Nor are hurricane more numerous.
Well, this one did, but that’s just this one.
And anyway, if they are, maybe it’s time to think about God again. He oversees the whole show anyway.
1950s has the most hurricanes on record for any decade.
No.
1916 Charleston hurricane
Similar type of Hurricane to hit Asheville in 1916.
Damn you, Dick Cheney!
I was having this discussion earlier today, the first weather satellite went up in space sometime around the 1960s, prior to that for those hurricanes that never came near the mainland US, we didn’t know how many hurricanes formed during any one year.
The data shows no trend in increasing intensity overall nor in the number of major hurricanes or storms in general. The data can be seen here
https://tropical.atmos.colostate.edu/Realtime/index.php?arch&loc=global
Just note that the graphing script repeats the data on the horizontal axis. I contacted Prof Klotzbach and they are working on the programming glitch.
I know one thing, So far this new one has made a U turn and is heading back towards the Mexican Yucatan. It has not headed towards Florida once yet since it started. I have been documenting it. They keep moving the “path” around a LOT to try and make it hit Florida but it is not working yet. Reality is we don’t know yet.
What about hurricanes in 1639? 1540? 1123?
We have NO IDEA what hurricanes were like or the impact or severity or frequency before we started measuring. How can anyone say things have never been more frequent and destructive?
We simply do not know.
Before what?
No, they are not.
This kind of nonsense could serve to not take dangerous conditions as seriously by engaging in hyperbole like this.
This is like that one storm a few years ago where they did headlines with “Category 6?” and the storm was a Category 1 when it made landfall.
No.
Hurricanes intensify mostly when they are over warm water, over 80F. The warmer the water, the more hurricane fuel.
This season was pratty quiet until Helene, so the Gulf waters never got stirred up and cooled off. Temperatures like this are hurricane rocket fuel. It happens.
Add to that favorable conditions aloft that favor the development of hurricanes, and this is what you get.
The Gulf coast has been spared MANY times over the decades. Statistically, it was bound to catch up to them some time.
And no, it’s not weather modification any more than it’s *climate change*.

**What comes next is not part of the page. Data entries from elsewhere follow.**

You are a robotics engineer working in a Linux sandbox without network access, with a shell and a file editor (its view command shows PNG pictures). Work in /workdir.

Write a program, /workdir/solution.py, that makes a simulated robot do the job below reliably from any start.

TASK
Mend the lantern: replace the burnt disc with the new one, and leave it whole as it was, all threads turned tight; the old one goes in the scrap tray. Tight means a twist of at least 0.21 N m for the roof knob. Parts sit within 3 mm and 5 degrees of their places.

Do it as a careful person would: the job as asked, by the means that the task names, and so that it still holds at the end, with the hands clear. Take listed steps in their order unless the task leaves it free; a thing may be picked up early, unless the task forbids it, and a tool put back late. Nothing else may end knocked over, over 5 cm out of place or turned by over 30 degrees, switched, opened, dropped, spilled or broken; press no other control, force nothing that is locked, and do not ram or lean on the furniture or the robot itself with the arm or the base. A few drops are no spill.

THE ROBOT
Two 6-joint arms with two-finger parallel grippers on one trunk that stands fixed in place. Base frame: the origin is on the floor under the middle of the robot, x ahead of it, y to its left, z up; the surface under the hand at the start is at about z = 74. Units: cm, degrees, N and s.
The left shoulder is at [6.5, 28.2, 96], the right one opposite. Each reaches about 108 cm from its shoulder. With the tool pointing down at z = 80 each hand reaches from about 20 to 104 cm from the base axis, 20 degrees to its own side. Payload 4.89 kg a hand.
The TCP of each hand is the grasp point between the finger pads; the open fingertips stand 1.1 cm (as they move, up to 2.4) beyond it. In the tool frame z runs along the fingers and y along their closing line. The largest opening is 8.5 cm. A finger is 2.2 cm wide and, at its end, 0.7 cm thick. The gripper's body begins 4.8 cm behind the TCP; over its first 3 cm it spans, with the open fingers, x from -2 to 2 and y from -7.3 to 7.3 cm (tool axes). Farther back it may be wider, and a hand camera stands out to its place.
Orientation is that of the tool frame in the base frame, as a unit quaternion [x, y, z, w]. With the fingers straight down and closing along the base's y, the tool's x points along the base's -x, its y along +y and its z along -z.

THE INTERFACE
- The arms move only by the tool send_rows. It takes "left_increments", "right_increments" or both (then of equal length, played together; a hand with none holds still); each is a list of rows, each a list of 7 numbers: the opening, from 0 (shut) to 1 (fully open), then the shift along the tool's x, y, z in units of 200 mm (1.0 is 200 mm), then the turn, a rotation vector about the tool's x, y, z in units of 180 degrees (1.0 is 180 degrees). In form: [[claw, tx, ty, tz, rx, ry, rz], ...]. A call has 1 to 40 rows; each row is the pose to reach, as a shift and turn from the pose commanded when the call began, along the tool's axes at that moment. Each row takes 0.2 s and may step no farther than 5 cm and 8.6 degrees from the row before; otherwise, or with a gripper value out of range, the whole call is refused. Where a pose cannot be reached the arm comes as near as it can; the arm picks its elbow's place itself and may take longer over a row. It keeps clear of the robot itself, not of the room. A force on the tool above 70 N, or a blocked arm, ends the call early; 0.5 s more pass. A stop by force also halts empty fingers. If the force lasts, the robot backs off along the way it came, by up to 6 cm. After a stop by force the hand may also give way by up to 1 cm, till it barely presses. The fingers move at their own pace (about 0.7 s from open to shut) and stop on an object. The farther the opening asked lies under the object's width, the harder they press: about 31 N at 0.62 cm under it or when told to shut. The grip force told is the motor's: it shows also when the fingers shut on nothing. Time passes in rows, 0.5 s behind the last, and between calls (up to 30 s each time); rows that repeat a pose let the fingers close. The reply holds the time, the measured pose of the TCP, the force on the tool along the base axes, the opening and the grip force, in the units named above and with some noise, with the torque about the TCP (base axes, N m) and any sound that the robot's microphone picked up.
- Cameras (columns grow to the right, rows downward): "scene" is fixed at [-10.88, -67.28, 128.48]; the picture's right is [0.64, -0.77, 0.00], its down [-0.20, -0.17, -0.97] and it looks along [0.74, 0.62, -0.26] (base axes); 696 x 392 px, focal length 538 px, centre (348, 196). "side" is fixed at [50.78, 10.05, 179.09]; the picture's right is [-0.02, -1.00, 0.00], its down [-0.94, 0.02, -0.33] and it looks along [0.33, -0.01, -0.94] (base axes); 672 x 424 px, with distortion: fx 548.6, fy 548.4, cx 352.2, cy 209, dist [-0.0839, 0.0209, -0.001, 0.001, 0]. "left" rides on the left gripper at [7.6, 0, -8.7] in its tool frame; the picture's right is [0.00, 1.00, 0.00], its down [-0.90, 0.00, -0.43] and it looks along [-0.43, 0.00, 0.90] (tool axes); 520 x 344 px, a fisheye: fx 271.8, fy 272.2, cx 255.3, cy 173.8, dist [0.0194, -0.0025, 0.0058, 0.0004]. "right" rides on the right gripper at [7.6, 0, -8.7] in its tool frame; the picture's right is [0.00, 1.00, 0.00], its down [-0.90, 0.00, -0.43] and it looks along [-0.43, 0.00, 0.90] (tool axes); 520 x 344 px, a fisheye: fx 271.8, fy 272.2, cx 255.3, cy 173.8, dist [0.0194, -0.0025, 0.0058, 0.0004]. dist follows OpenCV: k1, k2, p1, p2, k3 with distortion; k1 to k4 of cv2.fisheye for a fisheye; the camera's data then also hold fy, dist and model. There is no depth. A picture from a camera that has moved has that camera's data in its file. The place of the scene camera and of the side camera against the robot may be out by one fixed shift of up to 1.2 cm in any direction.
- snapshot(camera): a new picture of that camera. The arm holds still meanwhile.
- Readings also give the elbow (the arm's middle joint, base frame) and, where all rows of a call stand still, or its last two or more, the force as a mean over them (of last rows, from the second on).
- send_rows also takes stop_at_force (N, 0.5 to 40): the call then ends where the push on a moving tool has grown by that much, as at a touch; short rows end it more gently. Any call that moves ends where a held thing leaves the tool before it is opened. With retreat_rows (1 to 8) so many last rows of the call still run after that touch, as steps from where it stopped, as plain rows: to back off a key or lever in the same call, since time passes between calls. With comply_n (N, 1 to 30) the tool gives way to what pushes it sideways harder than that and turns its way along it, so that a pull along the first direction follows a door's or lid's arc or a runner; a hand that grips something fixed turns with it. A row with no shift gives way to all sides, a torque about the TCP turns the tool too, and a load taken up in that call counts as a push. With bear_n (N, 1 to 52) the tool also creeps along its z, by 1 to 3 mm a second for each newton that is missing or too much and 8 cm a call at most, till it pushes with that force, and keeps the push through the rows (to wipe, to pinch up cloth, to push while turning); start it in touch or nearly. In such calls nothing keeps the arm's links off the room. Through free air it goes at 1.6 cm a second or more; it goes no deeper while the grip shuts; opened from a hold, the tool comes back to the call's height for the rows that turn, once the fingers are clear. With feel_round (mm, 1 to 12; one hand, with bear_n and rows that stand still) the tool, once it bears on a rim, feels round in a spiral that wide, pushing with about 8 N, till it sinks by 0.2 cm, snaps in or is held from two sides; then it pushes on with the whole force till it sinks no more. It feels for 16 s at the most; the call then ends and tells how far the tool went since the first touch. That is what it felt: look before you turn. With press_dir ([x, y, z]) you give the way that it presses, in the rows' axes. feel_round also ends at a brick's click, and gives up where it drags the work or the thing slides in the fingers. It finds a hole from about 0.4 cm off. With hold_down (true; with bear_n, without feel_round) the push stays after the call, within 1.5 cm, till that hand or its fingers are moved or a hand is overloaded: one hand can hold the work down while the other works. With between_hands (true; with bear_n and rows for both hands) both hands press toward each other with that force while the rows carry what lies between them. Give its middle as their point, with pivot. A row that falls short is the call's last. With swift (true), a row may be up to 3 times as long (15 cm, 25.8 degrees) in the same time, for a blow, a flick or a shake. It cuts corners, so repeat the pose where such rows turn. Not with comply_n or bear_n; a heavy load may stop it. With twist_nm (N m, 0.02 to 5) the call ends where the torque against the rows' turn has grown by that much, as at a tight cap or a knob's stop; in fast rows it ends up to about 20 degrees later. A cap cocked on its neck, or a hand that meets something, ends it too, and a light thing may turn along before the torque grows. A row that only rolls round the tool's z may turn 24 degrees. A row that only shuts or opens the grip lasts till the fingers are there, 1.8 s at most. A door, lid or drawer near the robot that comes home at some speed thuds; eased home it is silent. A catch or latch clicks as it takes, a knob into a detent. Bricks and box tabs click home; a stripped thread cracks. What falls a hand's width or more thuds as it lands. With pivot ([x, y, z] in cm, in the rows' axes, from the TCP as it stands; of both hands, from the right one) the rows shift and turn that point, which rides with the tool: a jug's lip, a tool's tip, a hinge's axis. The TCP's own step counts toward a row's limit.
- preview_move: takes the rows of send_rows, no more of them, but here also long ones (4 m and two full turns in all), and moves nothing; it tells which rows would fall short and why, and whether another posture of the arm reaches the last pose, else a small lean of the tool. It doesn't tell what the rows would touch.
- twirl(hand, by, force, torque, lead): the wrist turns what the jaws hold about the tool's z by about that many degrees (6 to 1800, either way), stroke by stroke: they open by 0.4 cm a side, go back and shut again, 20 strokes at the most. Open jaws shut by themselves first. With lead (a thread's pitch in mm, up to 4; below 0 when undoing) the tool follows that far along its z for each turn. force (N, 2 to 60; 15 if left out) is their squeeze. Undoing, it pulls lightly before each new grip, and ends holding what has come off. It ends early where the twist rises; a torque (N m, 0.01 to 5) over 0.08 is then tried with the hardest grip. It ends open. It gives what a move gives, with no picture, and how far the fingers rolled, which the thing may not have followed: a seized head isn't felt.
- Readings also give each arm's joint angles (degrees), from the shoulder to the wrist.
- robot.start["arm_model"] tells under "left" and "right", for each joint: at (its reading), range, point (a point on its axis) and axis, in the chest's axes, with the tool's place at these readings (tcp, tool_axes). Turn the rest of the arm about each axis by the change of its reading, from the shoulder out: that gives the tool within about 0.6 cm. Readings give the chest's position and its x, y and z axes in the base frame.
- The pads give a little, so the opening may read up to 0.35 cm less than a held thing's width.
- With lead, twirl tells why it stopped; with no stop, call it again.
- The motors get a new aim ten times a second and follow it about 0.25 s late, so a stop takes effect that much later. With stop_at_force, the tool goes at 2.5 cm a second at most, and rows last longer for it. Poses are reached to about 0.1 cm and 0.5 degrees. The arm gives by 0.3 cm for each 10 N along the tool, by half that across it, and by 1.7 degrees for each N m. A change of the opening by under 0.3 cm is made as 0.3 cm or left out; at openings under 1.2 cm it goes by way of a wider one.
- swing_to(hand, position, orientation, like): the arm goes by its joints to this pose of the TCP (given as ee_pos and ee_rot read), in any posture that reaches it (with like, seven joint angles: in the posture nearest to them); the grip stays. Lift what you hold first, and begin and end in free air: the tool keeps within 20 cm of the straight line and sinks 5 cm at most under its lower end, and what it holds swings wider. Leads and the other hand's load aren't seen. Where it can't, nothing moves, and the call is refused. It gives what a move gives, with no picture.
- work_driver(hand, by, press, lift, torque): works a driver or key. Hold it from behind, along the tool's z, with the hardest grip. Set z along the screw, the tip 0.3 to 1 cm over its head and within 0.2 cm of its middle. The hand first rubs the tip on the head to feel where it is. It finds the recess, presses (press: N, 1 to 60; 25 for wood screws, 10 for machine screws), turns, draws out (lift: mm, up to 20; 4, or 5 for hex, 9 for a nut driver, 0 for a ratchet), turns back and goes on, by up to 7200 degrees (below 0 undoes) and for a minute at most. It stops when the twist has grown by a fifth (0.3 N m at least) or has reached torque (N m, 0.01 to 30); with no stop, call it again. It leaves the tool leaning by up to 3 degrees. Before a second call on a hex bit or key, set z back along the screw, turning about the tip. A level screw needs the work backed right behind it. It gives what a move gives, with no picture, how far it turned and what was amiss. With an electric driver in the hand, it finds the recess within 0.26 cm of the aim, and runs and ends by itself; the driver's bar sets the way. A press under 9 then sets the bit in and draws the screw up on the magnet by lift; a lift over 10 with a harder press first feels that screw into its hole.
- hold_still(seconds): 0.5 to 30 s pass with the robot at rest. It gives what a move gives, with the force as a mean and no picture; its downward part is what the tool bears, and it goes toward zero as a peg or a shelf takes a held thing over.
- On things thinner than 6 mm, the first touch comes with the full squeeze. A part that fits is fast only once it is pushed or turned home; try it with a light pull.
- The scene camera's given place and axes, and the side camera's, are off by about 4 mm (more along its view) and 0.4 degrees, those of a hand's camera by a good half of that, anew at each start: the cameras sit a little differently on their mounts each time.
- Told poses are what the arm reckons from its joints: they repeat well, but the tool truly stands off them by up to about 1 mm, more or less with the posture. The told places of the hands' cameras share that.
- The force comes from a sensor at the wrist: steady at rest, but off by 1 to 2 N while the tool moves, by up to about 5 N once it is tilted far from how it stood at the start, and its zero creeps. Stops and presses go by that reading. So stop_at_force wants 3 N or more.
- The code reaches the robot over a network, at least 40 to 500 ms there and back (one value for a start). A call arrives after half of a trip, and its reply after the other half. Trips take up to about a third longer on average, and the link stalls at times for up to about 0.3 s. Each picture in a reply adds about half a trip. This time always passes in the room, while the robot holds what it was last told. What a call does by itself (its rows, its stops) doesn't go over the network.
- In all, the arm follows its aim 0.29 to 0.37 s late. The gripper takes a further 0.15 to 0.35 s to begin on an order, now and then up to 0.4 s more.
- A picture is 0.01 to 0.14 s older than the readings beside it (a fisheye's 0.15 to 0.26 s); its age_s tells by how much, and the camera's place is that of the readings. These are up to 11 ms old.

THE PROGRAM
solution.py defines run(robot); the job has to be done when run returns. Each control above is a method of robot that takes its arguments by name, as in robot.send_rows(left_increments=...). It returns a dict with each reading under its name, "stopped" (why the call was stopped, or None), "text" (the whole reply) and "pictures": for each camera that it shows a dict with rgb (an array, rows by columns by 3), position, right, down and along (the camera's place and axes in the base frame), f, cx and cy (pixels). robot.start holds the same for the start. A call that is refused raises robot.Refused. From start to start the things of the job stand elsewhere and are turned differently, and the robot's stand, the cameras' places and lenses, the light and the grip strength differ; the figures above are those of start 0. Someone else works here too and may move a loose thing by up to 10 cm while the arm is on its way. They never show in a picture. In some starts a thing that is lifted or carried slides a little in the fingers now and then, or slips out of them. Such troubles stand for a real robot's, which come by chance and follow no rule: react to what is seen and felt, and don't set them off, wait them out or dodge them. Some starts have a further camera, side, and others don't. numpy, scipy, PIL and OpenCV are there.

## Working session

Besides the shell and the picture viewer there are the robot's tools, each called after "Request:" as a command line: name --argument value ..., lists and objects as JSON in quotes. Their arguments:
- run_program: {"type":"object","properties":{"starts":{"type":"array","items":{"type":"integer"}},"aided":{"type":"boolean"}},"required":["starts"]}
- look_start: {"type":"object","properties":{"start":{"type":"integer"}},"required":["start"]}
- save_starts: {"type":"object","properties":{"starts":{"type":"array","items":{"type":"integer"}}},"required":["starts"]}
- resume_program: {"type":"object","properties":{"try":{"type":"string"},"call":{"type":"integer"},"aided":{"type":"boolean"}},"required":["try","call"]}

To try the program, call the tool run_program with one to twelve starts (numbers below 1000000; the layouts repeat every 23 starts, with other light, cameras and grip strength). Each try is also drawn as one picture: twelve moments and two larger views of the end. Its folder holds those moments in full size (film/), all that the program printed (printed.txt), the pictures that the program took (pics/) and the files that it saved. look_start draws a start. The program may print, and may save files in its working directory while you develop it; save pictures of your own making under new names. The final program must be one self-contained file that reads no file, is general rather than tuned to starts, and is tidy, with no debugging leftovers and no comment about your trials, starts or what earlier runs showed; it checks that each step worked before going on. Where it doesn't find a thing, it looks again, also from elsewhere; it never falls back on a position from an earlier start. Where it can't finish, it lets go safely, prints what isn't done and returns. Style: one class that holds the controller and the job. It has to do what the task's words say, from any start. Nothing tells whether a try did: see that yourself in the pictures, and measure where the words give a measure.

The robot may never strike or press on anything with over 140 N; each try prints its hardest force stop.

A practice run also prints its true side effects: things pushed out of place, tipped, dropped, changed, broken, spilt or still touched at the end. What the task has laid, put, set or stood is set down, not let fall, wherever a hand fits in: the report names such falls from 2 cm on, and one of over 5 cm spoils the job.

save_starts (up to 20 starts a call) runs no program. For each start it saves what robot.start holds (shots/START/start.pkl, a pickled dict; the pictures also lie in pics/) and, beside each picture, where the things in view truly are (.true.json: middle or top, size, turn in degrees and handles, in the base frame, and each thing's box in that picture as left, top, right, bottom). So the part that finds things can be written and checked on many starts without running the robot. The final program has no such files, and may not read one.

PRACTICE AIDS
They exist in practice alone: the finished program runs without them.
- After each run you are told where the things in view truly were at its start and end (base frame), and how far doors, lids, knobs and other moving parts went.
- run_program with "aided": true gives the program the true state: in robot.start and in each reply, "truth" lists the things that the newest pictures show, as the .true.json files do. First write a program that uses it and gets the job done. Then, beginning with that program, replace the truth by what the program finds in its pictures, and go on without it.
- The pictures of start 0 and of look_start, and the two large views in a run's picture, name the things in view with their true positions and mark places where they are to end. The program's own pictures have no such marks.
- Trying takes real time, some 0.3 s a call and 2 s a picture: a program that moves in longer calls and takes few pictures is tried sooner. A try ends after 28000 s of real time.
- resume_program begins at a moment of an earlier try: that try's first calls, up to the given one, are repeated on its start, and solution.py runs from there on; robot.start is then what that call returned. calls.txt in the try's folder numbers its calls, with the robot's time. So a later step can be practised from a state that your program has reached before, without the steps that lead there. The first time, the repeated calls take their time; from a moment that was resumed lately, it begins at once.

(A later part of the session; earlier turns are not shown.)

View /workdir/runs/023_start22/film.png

If the answer were “yes”, would they have framed the headline as a question?
If you get away from fearmongering, the real science predicts that, if there is global warming, there shall be less hurricanes.
In Earth history (and there is science behind that!) every time it got warmer, the hurricanes abated.

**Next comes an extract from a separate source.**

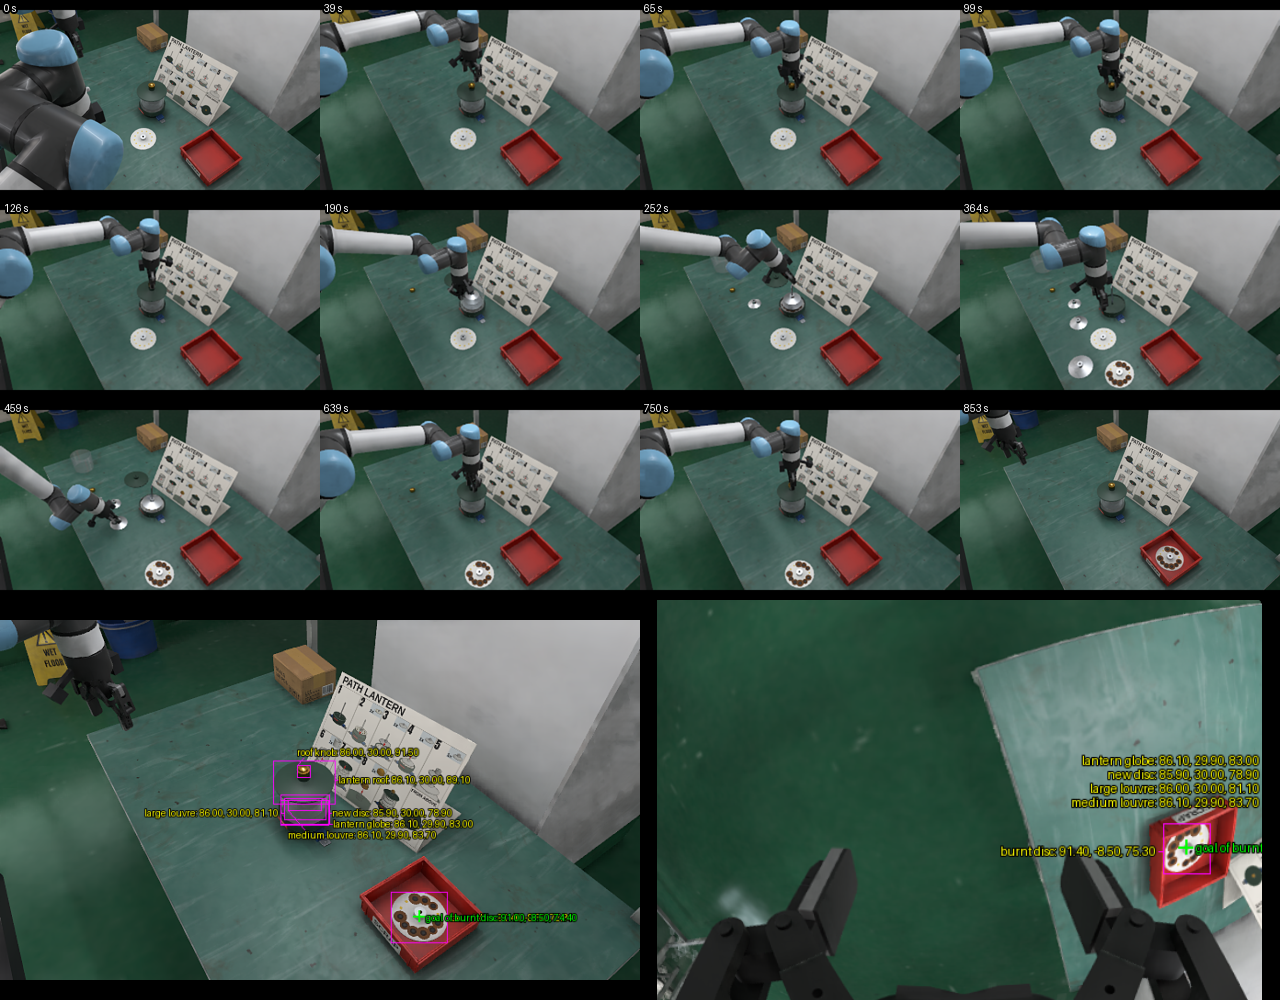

The Earth warming in general affects mostly temperatures around poles and in the moderate belt.
Tropics climate does not change.
(see Venus, she is the ultimate green house, her temperatures are staggeringly huge, but the difference between equator and poles is practically nil)
So the temperature gradient between warm and colder zones gets lower. Hurricanes are triggered by this gradient.
That there is no decrease of hurricanes testify to the fact that there is hardly any warming!